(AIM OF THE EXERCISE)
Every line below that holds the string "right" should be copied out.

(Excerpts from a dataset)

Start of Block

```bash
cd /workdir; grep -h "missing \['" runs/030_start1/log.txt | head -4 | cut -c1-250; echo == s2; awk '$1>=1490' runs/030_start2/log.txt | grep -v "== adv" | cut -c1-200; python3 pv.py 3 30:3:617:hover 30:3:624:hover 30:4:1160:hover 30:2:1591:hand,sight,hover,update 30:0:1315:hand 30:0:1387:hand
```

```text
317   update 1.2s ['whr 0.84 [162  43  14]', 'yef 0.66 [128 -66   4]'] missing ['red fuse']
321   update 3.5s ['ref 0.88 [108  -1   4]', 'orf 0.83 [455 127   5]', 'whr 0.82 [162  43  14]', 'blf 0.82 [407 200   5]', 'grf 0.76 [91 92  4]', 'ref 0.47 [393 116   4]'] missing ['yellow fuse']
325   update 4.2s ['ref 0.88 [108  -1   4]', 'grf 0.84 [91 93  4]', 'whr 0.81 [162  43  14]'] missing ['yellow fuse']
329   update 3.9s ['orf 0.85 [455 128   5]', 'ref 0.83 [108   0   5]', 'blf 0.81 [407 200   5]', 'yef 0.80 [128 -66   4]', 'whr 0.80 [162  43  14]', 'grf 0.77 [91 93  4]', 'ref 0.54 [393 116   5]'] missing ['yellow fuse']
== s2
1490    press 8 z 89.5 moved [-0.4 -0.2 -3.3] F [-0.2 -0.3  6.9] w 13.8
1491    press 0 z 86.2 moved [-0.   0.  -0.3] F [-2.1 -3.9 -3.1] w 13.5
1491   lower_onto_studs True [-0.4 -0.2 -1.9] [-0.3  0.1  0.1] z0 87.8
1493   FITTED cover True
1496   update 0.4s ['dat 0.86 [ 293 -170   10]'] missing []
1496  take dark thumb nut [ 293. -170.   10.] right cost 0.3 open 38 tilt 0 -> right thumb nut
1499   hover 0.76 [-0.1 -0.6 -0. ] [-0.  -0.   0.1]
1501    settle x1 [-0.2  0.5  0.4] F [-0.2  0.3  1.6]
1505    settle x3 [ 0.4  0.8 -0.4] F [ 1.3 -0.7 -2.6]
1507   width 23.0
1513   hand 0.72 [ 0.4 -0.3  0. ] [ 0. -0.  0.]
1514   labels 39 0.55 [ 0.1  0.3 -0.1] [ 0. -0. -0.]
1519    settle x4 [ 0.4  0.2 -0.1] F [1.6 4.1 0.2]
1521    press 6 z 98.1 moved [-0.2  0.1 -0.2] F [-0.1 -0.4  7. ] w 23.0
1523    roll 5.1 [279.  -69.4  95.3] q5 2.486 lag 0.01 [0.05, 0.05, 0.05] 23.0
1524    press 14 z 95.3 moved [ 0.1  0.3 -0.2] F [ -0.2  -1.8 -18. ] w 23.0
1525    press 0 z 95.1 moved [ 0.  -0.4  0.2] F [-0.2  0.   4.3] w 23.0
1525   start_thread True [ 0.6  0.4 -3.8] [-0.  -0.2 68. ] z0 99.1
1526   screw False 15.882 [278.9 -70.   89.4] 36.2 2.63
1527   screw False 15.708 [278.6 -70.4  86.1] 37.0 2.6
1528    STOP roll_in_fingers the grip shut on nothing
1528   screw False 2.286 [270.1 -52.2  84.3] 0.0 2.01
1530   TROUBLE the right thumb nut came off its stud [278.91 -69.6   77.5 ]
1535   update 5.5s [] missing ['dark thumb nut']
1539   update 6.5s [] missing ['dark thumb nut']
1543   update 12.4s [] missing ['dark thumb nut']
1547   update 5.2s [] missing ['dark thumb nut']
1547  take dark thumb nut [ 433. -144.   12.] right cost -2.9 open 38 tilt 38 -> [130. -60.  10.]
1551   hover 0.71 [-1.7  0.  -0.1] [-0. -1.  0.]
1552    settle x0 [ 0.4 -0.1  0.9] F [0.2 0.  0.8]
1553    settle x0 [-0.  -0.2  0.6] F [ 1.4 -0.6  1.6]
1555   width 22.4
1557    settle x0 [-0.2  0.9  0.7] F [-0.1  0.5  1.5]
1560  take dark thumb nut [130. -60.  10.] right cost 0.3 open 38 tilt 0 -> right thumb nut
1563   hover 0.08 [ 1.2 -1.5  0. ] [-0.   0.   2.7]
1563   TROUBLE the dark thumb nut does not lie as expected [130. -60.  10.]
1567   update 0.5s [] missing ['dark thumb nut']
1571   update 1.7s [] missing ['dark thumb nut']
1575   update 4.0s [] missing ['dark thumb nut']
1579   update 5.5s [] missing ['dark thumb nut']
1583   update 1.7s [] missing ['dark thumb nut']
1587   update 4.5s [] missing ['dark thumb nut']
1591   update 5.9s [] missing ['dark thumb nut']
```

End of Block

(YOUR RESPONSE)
1496  take dark thumb nut [ 293. -170.   10.] right cost 0.3 open 38 tilt 0 -> right thumb nut
1530   TROUBLE the right thumb nut came off its stud [278.91 -69.6   77.5 ]
1547  take dark thumb nut [ 433. -144.   12.] right cost -2.9 open 38 tilt 38 -> [130. -60.  10.]
1560  take dark thumb nut [130. -60.  10.] right cost 0.3 open 38 tilt 0 -> right thumb nut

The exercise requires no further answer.